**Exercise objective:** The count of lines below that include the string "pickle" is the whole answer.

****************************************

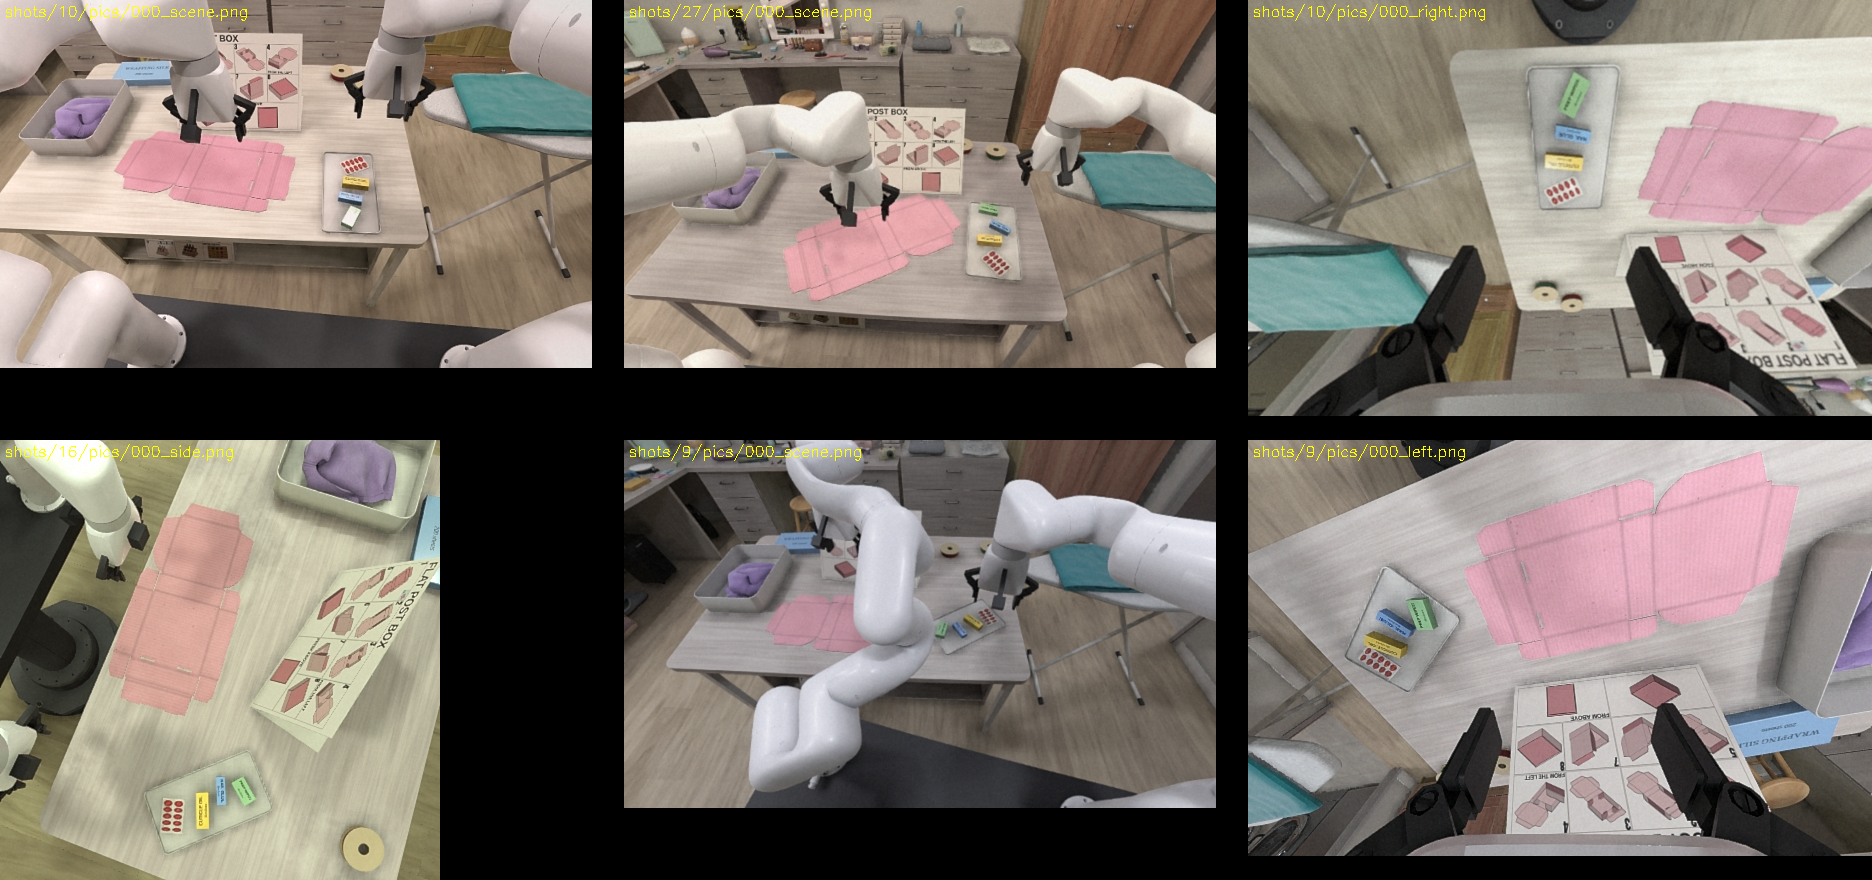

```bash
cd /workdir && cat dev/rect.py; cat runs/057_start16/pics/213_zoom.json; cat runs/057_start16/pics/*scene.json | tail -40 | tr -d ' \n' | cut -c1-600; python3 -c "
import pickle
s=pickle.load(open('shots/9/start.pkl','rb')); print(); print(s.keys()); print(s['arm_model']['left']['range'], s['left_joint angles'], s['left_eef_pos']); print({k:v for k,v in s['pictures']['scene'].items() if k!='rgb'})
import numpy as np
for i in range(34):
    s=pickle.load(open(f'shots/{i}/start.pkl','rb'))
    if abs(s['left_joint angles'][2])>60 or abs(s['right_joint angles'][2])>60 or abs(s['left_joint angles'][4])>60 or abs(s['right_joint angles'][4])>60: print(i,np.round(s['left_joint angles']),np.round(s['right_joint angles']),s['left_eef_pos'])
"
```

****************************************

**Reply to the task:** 3